Enhancing Research and Technology: DRIVE+

Research and technology programs are essential to realizing both the full scientific potential and real-world utility of investments in both space- and ground-based infrastructure. These programs support critical activities such as data analysis, theoretical and computational modeling, research infrastructure development, technology innovation, and the cultivation of a skilled workforce.

While the integrated HelioSystems Laboratory will produce the coordinated observations necessary to pursue the decadal survey’s ambitious scientific goals, this wealth of data must be analyzed, interpreted, and translated into scientific insight. Achieving that outcome requires a vibrant, well-resourced research enterprise capable of sustaining a healthy, innovative scientific community.
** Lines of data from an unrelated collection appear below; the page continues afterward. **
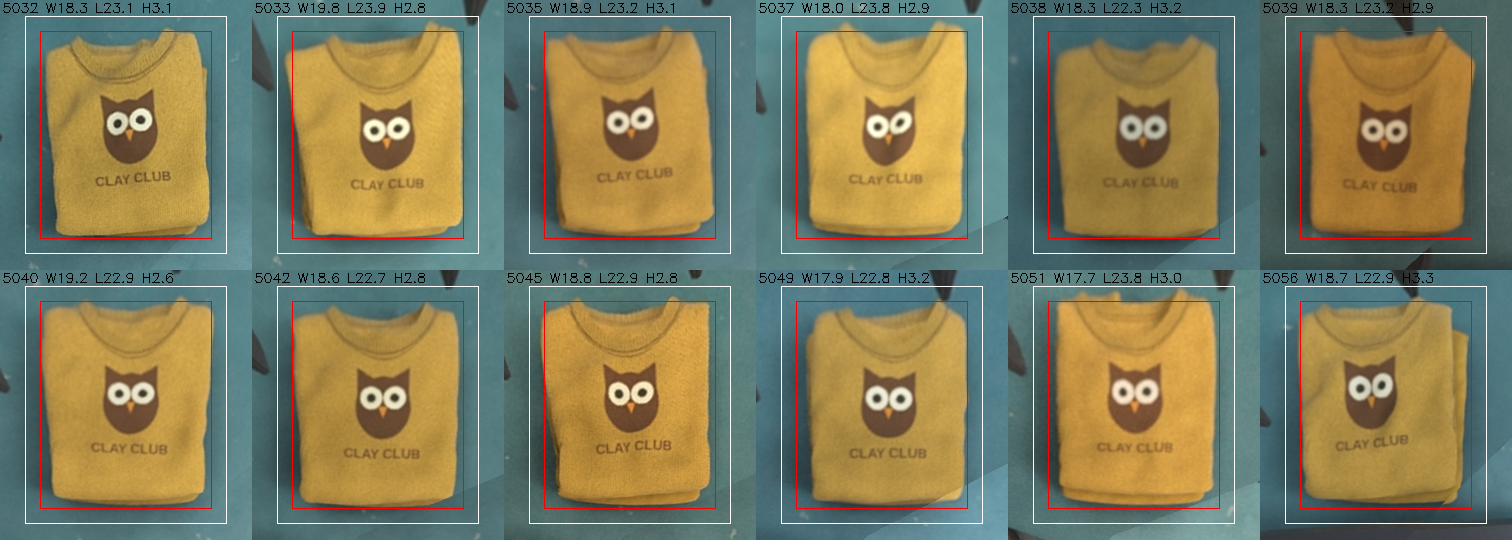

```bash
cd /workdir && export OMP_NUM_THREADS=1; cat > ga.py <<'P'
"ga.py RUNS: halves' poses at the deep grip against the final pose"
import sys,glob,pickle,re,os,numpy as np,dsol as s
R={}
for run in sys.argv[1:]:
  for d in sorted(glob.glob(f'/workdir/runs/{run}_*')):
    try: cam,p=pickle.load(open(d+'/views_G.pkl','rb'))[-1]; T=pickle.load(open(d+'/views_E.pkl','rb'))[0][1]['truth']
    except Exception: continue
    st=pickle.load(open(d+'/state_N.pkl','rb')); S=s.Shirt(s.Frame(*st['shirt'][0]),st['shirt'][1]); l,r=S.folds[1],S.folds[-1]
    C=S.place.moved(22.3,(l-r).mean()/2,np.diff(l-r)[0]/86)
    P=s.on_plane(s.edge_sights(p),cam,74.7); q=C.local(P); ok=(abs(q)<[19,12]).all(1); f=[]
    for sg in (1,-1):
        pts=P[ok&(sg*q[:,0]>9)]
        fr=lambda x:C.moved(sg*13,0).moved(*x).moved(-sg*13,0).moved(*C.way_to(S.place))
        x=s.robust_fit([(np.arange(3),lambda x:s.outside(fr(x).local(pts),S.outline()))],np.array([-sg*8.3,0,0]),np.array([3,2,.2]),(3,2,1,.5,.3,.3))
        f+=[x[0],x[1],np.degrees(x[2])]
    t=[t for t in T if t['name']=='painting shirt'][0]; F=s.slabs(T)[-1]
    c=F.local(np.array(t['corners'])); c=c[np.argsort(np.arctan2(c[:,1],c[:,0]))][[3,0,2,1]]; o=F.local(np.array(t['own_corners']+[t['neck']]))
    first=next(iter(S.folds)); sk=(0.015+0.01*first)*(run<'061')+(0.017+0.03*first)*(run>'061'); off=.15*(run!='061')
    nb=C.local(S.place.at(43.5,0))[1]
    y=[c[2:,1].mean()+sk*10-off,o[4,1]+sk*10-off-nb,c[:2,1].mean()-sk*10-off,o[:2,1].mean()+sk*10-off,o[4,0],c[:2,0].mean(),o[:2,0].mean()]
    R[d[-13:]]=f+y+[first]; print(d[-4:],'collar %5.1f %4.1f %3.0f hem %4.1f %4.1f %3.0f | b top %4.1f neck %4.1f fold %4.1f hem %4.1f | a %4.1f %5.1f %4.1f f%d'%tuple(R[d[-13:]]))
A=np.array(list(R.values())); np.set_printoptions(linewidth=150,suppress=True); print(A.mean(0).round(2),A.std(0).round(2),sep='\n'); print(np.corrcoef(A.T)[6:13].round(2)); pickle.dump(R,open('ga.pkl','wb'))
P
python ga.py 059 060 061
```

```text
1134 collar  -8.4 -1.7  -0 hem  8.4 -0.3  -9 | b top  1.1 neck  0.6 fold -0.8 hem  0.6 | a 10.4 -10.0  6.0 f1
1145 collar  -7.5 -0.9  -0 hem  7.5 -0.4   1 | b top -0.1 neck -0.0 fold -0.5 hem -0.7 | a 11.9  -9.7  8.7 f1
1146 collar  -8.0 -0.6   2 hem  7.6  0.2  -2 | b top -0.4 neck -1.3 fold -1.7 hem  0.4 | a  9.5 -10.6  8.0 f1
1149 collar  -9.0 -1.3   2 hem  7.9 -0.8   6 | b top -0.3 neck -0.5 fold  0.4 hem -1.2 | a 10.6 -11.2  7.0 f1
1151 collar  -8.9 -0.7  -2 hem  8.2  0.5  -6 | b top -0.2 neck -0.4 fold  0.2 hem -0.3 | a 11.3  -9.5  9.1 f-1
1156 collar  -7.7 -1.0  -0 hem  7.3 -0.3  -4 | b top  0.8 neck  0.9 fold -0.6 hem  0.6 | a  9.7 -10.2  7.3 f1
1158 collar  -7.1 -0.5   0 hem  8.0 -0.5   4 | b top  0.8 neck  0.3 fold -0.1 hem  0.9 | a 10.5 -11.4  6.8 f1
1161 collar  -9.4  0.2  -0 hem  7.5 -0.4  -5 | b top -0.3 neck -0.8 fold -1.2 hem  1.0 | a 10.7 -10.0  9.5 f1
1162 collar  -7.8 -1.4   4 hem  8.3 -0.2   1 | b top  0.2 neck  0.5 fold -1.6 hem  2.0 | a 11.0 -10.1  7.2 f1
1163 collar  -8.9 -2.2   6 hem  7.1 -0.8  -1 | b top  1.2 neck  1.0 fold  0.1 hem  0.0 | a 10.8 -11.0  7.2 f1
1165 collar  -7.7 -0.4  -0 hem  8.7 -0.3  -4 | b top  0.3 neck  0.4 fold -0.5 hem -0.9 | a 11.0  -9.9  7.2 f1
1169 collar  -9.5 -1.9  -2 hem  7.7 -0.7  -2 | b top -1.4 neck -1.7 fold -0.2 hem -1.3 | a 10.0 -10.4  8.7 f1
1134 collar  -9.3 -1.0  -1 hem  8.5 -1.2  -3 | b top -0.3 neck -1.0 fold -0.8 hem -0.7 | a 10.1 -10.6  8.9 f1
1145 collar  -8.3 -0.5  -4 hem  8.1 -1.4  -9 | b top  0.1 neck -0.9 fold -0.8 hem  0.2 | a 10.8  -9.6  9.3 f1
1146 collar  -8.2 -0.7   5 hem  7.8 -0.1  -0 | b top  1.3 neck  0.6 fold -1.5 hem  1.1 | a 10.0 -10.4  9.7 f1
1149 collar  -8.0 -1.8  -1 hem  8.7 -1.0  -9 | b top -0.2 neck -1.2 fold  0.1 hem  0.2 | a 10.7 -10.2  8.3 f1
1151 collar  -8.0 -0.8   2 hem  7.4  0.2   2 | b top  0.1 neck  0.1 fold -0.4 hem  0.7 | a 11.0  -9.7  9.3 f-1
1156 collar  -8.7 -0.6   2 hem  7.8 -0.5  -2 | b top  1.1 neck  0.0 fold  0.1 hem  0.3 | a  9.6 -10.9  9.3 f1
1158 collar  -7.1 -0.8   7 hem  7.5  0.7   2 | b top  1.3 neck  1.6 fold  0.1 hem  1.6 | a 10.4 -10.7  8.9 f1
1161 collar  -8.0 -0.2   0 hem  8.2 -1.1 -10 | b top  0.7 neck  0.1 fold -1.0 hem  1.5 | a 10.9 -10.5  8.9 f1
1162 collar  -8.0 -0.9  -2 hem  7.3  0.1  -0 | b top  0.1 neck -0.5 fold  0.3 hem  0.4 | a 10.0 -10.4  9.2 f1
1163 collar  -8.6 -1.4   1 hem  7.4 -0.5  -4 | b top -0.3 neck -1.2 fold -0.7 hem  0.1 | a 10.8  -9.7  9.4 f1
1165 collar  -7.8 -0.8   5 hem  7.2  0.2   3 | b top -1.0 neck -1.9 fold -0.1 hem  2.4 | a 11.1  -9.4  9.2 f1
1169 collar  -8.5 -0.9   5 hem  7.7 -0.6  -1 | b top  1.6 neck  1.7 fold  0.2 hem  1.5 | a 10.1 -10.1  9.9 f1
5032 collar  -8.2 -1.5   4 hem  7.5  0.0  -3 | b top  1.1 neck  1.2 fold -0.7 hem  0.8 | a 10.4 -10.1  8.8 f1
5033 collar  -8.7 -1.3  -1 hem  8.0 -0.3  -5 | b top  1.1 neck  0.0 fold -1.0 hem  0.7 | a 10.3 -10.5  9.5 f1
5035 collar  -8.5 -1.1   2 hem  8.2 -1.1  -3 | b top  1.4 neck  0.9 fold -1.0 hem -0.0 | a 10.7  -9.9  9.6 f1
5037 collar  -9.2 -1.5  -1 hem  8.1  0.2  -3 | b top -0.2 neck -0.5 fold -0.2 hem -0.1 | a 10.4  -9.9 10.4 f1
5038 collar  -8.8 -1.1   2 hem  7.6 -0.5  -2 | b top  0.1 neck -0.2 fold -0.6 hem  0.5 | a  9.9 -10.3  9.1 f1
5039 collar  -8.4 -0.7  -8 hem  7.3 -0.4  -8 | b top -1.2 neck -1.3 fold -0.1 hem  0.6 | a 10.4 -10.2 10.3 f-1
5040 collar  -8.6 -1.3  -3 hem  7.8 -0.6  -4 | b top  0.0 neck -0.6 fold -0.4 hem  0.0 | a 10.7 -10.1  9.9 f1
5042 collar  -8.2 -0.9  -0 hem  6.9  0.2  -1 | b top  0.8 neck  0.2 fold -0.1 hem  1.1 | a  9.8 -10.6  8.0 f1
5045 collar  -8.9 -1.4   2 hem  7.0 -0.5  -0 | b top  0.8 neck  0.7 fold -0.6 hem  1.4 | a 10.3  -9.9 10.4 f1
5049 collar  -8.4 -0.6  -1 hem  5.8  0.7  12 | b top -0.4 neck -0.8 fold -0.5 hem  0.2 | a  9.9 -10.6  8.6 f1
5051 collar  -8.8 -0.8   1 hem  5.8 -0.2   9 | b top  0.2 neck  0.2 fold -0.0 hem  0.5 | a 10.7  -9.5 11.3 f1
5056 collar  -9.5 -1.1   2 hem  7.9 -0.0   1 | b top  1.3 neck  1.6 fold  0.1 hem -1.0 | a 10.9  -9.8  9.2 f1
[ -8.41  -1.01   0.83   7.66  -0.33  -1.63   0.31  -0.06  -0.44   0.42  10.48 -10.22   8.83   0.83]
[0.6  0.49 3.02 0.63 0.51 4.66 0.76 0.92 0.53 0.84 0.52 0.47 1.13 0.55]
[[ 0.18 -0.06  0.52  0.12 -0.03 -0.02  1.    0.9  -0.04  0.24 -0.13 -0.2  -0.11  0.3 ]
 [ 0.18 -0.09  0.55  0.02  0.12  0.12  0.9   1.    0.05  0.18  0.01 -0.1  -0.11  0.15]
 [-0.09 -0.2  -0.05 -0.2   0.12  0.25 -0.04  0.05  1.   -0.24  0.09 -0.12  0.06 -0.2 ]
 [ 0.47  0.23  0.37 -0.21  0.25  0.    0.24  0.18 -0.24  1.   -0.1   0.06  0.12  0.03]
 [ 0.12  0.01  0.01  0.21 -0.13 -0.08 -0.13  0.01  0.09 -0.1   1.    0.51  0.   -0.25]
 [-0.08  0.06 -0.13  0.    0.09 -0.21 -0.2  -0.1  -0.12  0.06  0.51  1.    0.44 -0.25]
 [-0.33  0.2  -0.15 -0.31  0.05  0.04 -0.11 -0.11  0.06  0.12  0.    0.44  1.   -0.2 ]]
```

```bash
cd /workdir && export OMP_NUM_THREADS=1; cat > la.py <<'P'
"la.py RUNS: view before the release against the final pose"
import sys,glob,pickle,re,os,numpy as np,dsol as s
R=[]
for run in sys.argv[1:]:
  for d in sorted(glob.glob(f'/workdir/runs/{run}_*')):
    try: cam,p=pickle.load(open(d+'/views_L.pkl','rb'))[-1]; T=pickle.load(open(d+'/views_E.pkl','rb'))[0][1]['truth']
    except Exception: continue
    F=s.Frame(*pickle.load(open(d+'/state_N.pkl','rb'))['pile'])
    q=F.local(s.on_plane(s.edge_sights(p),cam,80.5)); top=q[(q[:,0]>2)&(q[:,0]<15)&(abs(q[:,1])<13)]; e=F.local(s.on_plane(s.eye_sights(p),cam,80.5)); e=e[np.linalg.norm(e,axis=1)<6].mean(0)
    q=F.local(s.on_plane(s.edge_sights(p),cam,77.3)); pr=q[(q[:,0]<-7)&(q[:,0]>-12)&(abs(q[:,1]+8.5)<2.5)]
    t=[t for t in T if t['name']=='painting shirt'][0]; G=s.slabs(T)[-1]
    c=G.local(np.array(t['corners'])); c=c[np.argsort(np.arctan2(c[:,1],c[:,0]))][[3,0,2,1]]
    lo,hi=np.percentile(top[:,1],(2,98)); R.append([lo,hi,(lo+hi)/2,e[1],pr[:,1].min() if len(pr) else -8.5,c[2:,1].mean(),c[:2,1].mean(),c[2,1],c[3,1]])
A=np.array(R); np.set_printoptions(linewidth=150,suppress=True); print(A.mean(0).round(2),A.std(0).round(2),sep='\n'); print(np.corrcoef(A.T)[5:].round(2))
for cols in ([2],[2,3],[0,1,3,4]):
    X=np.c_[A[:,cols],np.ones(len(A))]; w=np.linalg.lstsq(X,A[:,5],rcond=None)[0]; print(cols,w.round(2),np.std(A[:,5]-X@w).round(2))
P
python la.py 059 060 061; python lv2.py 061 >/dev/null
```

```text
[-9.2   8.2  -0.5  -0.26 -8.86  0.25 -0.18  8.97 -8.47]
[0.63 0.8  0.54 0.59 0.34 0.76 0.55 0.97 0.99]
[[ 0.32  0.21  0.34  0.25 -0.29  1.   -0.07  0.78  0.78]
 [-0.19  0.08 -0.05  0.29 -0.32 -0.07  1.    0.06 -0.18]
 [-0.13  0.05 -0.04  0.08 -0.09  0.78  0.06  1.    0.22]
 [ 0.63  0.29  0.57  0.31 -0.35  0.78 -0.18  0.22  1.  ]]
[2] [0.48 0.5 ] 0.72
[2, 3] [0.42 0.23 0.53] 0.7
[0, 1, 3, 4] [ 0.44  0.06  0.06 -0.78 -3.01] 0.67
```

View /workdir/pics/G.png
Building on the Diversify, Realize, Integrate, Venture, Educate (DRIVE) framework from the 2013 decadal survey, this survey introduces DRIVE+, an updated and expanded long-term strategy to organize and enhance agency research programs. DRIVE+ outlines new initiatives and bolsters existing efforts in

four key focus areas: workforce development, collaboration and coordination, research tools, and technology development. DRIVE+ would

• Invigorate technology and workforce development programs that inject new capabilities and new ideas into the field;
• Strengthen collaboration among agencies to improve coordination and maximize the impact of data collected across the HelioSystems Laboratory;
• Provide researchers with the tools and resources necessary to fully leverage observations from past, current, and future missions; and
• Expand support for theory and modeling efforts across a range of scales and project sizes.

Preparation for Future Endeavors

An important element of the research strategy is preparation for the next decade and beyond. Creating an integrated HelioSystems Laboratory and using its assets effectively will require a coordinated approach from NASA, NSF, and NOAA, coupled with community input, to develop new tools and standards and increase cooperation with international partners.

INTERNATIONAL COLLABORATION

Solar and space physics is a global enterprise for which international collaboration is not just desirable but necessary to address the core science program and support space weather science and operations.

The decadal survey calls for a comprehensive approach that integrates diverse ground-based observational assets, such as magnetometers, ionosondes, radars, and optical instruments, to capture the complex dynamics of the geospace environment. This heterogeneous network is essential for providing continuous, global coverage and for validating and complementing data obtained from space-based missions.

INTERDISCIPLINARY AND INTERAGENCY EFFORTS

Transformational research is often found at the boundaries between disciplines, and collaboration among NASA divisions and across agencies has proven to be highly productive.

The decadal survey recommends that NASA’s Science Mission Directorate develop a cross-divisional approach for planning, operation, and management of future projects and programs to address interdisciplinary science issues in the near and long term.

COMMUNICATION INFRASTRUCTURE

Heliophysics missions require communication links that span distances from a few hundred kilometers above Earth to more than 20 billion kilometers—beyond the heliopause where the Voyager spacecraft are currently located. NASA’s Space Communications and Navigation Program will provide foundational telecommunication support for space science missions in the next decade primarily through its legacy Deep Space Network (DSN) and Near Space Network (NSN) and emerging commercial networks.

However, increasing pressure on NASA’s shared communications infrastructure has the potential to create significant conflict, impacting future heliophysics missions. Many DSN and NSN assets are aging, new heliophysics sensors are generating rapidly increasing data rates, and the lunar exploration program is levying strict requirements for contiguous network coverage for safe crewed operations. The decadal survey recommends a NASA-wide study to proactively identify and implement solutions, ensuring long-term sustainability before challenges escalate.